2021-0204. Thursday. 917 PM. baked take. Three- count 'em- three NHL games were postponed due to covid protocol or contact tracing breeches. (I'm not sure if breeches is the right word there.) By my count, that's the most games postponed in one day this season. I also heard on the Altitude Sports Network call of the Nuggets game, at LeBrons, in L.A. that the Avalanche will be off until February 11. I don't know if the players are going out carelessly or if the league is cracking down, but one thing is for certain: this break for the Colorado Avs is timed perfectly with Nate Mac's lower body injury.
At the designated time (after the Trail Blazers game ended), I turned on the NBA game on TNT to see a rather surprising sight. It was a Lakers home game; I know because I saw the logo mid-court, but there was a team in blue playing a team in red. No purple and gold! "Who's playing in the Lakers' arena?" my eldest daughter asked me. I enjoy her clever wit at times. I later saw the LeBrons wearing some alternative blue uniform and the Nuggets, their opponent, wearing some alternative red unis. I'd always seen Denver's basketball team wear navy and gold outfits, if not their whites. Perhaps I'm not entrepreneurial enough, but I like simple, consistent sports team uniforms. Obviously, the NBA, like other professional sports leagues, is losing money on lack of gate and concession sales in this pandemic. One way to make up some cash is to create new jerseys to sell. New merchandise equals new interest and more stuff to buy, but it just confuses an old schooler like me .
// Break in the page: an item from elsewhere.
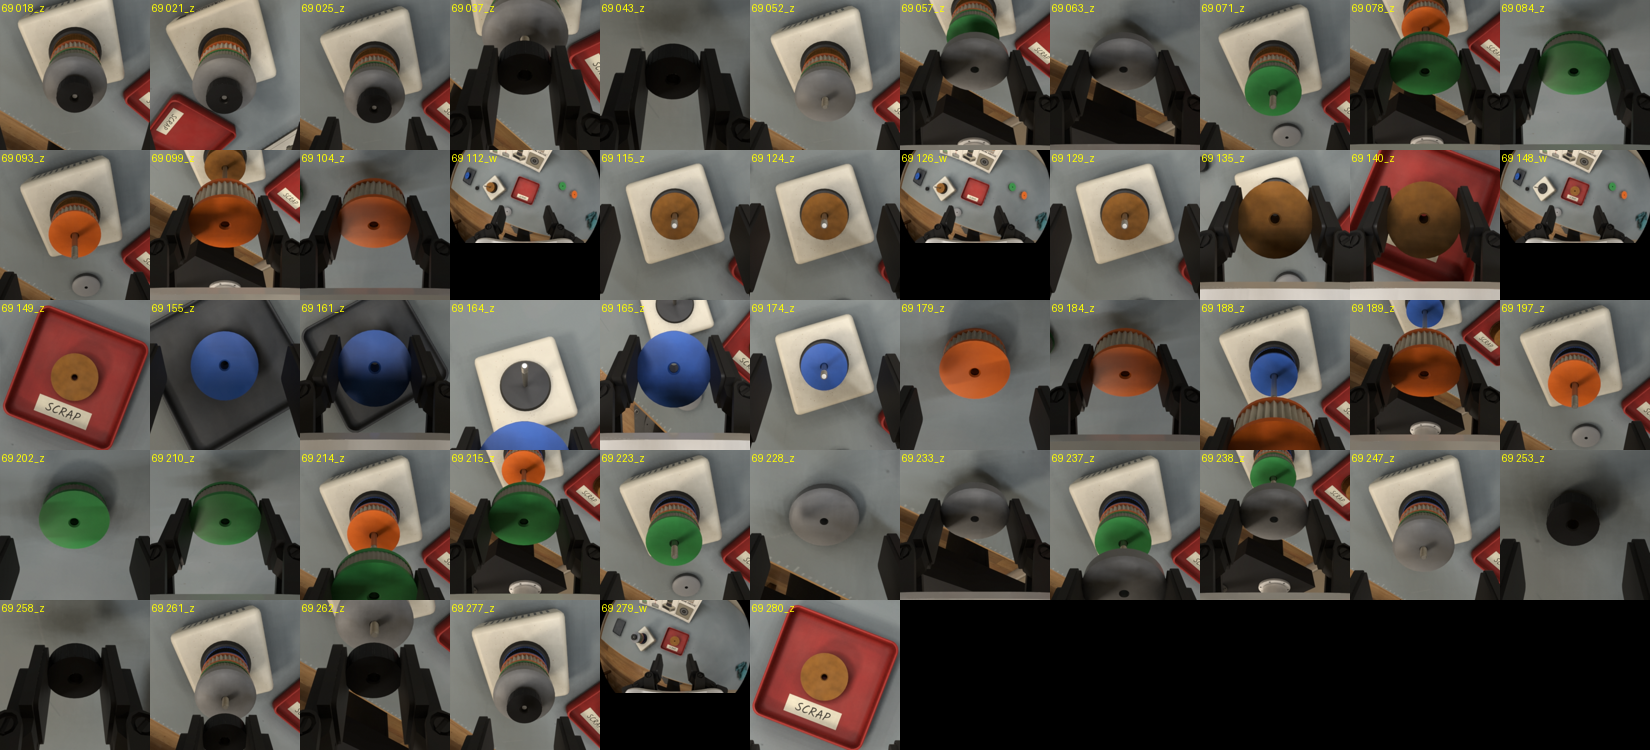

"If a ball never lied in its life, it never lied more than it did right there." After one of the Nuggets players (probably Jokic or Murray) was called for a touch foul, according to one of the guys on the radio call for Denver at Los Angeles on the Altitude Sports Network, Kyle Kuzma missed both free throws, one of which was air-balled. "Ball don't lie.", made famous by Portland's Rasheed Wallace, is one of the greatest commentaries of sports justice ever! If the fouled player misses the free throws after a questionable call, all parties seem to concede that it wasn't really a foul after all because the ball don't lie. This prompted the quote above. It got me to thinking how it'd be nice if we could secure justice this way in other areas of life. When the bride gets upset because she can't find something and accuses me of losing it, she could just go outside and put up a couple of shots from 15 feet. If she misses, I'm in the clear: "Ball don't lie, baby!"
(Image credit: Jacopo Meazzini- Pinterest) I started a 21 day reading challenge in the YouVersion Bible app. I've decided to wake up half an hour earlier to fit it in my abundantly full lifestyle. This morning, I read four consecutive chapters in Genesis, giving account of Jacob, Esau and Joseph. Directly following the well-known account of Joseph, his coat, his jealous brothers, his slavery and landing in prison due to a scorned woman's accusations, there's this much less known account of Joseph's older brother Judah. I assume it's the same Judah from which the tribe comes and from which we get one of Christ's titles: the Lion of Judah. Greatly, he may be remembered, yet in the 38th chapter of the inaugural book of scripture, Judah had sexual relations with his daughter-in-law, because she was disguised and he thought she was a whore. He had been recently widowed and it seems she was upset that he didn't give her to his third son as a wife after his first two sons died as her husbands. I guess he needed release and she wanted to trick him and it ended up saving her life. You can't make this shit up.